Here is an interesting article about mixing stereo. Most important issues when mixing stereo are :
- interaction between channel
Interaction between channel is explained here in 1.0 with passive mixing, from that :
It would be possible to make the output impedance of all equipment much higher, so direct mixing would not cause any circuit stress. The problem would then be that we are back to the position we had when valve gear ruled ... high impedance causes relatively high noise and high frequency rolloff with long cables. Cables can also become microphonic, and this is why so many pieces of valve kit used output transformers - to provide a low impedance (optionally balanced) output to prevent the very problems described. Low output impedance is here to stay, as are mixers, so now we can examine the methods in more detail.

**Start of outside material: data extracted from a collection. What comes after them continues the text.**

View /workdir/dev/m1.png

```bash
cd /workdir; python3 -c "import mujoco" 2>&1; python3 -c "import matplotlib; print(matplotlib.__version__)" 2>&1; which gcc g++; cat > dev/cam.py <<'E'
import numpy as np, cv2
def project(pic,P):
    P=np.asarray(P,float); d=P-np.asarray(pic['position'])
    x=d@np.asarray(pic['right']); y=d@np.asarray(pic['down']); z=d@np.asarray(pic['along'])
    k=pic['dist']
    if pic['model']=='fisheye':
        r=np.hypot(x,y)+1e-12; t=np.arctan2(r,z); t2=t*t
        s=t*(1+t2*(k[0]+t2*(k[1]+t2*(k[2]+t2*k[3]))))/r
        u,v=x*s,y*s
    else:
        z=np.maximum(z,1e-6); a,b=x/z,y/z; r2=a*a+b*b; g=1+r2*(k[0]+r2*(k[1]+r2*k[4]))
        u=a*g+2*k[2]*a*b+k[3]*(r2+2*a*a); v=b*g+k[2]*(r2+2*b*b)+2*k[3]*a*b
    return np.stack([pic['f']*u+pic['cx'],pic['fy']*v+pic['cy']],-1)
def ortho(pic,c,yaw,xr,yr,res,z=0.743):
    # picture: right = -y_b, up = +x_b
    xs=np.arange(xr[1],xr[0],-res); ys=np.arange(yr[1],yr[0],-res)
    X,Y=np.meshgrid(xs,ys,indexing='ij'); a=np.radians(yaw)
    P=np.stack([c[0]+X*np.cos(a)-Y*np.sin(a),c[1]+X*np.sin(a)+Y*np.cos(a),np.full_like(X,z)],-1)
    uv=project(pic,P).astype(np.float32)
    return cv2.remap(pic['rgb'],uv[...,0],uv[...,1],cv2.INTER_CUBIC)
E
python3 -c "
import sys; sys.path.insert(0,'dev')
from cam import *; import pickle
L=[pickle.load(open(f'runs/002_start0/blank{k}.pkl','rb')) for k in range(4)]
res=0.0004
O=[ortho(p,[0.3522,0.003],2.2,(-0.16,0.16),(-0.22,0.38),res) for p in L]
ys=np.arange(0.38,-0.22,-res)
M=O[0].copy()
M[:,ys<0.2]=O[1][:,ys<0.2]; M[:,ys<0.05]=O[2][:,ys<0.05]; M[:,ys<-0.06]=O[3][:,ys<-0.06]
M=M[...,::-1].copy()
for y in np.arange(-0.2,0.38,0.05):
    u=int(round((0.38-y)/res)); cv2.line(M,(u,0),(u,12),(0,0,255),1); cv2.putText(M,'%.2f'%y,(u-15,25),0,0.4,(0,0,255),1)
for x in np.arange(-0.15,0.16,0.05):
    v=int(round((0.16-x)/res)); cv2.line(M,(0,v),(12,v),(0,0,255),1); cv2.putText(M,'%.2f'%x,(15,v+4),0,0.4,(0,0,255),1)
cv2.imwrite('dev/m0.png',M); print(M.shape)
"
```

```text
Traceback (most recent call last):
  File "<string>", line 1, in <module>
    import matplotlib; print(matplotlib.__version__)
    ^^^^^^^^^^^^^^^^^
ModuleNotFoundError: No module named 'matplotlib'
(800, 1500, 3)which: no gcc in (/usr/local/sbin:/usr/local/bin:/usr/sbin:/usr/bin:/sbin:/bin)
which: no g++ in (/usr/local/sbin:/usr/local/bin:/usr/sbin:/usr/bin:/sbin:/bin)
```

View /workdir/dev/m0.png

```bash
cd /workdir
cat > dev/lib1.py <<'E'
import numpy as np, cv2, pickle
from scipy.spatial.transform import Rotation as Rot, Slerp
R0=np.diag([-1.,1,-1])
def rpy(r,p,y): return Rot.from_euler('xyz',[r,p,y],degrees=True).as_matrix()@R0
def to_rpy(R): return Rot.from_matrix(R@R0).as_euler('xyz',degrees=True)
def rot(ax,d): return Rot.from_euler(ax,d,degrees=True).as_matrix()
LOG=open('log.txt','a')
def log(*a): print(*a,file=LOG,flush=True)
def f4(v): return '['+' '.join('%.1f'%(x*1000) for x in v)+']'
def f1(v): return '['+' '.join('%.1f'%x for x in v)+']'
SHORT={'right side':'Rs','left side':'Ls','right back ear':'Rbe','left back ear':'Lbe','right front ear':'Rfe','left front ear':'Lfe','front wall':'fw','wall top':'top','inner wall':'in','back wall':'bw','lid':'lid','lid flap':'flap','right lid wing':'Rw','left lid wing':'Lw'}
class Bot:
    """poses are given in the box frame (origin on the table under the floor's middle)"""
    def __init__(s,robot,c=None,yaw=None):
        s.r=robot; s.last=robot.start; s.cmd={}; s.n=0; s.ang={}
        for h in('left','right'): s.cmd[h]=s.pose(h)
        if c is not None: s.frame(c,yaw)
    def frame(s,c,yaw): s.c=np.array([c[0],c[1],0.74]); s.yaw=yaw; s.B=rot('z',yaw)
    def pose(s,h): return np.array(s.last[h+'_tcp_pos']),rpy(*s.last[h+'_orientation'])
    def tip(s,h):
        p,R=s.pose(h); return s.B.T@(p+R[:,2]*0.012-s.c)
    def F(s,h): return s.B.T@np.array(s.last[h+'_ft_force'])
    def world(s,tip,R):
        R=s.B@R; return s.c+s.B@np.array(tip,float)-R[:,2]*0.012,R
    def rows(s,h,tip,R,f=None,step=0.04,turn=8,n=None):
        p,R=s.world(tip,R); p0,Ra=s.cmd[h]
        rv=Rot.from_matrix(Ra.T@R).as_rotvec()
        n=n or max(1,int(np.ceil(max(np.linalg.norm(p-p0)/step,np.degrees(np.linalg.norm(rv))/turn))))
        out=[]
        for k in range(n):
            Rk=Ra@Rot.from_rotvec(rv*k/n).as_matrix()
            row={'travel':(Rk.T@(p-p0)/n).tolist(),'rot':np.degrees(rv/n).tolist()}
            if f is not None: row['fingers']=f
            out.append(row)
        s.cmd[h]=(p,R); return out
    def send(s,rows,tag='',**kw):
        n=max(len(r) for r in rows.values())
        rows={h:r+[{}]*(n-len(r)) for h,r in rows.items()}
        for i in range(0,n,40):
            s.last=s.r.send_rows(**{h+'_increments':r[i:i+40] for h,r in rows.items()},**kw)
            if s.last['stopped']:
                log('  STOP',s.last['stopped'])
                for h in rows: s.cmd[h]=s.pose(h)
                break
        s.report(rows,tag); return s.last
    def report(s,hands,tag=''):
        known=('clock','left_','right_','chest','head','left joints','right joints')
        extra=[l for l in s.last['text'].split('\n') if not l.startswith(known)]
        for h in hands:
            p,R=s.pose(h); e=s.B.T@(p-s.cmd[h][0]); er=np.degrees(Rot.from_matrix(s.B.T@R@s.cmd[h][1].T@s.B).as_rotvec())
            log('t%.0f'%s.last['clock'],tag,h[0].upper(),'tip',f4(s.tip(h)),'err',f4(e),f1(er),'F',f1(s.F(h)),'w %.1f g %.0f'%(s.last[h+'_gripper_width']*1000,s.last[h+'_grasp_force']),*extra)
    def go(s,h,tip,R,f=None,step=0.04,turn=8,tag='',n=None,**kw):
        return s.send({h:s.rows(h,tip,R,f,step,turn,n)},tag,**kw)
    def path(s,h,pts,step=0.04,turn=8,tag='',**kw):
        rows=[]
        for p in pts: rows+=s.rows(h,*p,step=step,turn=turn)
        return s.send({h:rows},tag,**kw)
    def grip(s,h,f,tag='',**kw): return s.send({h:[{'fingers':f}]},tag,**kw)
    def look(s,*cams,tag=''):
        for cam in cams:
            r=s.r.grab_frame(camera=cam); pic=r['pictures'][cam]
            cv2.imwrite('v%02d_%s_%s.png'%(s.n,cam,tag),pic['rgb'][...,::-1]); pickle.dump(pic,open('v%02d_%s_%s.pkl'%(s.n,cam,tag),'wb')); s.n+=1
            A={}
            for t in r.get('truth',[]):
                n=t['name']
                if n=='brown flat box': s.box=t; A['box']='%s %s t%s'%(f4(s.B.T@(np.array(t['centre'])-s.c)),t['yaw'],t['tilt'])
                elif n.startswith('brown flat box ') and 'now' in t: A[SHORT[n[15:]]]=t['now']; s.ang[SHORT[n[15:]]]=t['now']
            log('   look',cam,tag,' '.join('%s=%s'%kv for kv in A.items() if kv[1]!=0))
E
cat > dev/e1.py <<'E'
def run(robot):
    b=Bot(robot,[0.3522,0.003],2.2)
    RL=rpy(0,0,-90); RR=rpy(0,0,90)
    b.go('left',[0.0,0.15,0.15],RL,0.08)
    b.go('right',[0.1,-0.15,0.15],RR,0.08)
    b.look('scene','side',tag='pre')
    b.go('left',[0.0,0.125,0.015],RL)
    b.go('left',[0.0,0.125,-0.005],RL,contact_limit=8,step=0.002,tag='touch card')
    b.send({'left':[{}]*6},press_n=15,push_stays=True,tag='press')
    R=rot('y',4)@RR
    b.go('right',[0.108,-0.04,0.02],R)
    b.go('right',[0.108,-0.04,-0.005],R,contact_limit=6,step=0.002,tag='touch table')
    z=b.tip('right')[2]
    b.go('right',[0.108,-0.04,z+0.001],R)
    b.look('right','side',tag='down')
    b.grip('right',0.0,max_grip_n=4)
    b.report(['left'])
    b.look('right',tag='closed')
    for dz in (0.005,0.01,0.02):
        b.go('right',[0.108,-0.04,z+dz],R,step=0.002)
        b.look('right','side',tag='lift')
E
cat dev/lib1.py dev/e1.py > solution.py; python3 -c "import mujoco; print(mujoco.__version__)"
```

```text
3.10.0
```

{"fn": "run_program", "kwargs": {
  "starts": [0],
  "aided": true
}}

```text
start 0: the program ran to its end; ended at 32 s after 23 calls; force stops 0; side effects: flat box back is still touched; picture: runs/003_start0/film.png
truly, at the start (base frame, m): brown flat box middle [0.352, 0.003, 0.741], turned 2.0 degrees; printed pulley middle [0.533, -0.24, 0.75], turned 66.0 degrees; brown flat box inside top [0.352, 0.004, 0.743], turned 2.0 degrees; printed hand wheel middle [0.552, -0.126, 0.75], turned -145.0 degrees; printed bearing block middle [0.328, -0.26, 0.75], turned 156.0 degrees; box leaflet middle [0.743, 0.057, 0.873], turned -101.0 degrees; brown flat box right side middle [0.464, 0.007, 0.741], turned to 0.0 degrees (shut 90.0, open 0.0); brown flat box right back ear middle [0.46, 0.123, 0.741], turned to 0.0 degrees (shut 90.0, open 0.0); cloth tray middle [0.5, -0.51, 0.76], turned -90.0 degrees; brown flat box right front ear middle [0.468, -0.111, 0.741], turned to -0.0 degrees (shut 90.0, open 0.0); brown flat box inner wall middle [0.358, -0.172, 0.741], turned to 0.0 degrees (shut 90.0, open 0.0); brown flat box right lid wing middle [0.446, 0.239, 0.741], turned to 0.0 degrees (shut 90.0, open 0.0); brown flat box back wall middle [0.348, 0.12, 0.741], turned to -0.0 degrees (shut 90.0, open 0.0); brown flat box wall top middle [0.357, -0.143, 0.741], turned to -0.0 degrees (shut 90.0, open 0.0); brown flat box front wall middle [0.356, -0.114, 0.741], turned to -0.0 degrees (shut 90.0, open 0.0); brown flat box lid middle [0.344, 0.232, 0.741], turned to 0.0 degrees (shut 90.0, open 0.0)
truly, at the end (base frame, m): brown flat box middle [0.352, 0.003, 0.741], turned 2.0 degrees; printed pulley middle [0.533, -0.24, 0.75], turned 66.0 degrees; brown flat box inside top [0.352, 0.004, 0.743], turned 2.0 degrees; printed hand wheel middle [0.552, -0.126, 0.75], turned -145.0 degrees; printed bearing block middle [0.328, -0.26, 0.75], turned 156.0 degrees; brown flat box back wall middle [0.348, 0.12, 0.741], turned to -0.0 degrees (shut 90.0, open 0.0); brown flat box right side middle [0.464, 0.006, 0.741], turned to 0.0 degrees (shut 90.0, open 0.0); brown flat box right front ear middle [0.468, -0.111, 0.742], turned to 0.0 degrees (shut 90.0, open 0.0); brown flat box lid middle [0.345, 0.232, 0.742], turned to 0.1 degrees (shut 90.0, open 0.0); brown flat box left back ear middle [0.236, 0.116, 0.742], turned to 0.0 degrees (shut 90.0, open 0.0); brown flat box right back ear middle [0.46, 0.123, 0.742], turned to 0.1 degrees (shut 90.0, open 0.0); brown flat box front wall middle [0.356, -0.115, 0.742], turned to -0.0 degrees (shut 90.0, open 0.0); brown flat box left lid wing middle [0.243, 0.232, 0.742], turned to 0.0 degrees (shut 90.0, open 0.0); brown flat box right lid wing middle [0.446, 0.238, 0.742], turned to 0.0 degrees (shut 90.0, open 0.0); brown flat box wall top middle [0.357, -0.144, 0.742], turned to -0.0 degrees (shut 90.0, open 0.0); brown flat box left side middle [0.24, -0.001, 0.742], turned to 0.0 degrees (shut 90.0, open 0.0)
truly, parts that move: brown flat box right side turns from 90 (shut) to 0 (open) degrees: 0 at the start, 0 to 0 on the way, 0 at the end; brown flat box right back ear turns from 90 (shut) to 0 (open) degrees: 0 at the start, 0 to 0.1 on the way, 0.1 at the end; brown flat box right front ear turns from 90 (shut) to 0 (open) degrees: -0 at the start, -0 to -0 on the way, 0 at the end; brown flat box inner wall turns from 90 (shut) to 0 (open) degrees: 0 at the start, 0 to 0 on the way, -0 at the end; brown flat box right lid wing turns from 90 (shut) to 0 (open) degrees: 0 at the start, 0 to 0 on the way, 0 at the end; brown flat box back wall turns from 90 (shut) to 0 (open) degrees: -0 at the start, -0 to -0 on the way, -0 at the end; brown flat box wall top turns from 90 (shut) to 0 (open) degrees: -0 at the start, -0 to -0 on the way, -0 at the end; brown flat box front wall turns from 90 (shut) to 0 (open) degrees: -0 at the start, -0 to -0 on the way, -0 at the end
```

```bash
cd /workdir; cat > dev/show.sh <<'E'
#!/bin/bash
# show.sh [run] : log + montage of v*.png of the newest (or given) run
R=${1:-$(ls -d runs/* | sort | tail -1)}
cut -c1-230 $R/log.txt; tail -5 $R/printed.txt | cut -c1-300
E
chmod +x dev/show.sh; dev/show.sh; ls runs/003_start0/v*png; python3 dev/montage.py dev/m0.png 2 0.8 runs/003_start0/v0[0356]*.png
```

But for crosstalk, in the mixing passive circuit, how do we calculate it? We can find different methods to measure it. but for simple mixing circuits I did not found any documents describing how it be computed.
We can find an example in here :
The problem arising from using all three outputs (the two original and the new summed output) is one of channel separation, or crosstalk. If the driving unit truly has zero output impedance, than channel separation is not degraded by using this summing box. However, when dealing with real-world units you deal with finite output impedances (ranging from a low of 47 ohms to a high of 600 ohms). Even a low output impedance of 47 ohms produces a startling channel separation spec of only 27 dB, i.e., the unwanted channel is only 27 dB below the desired signal. (Technical details: the unwanted channel, driving through the summing network, looks like 1011.3 ohms driving the 47 ohms output impedance of the desired channel, producing 27 dB of crosstalk.)
Some technical details are given, but it's not clear to me. Can someone give detailed steps to compute crosstalk for this example? A simulation example could also helps.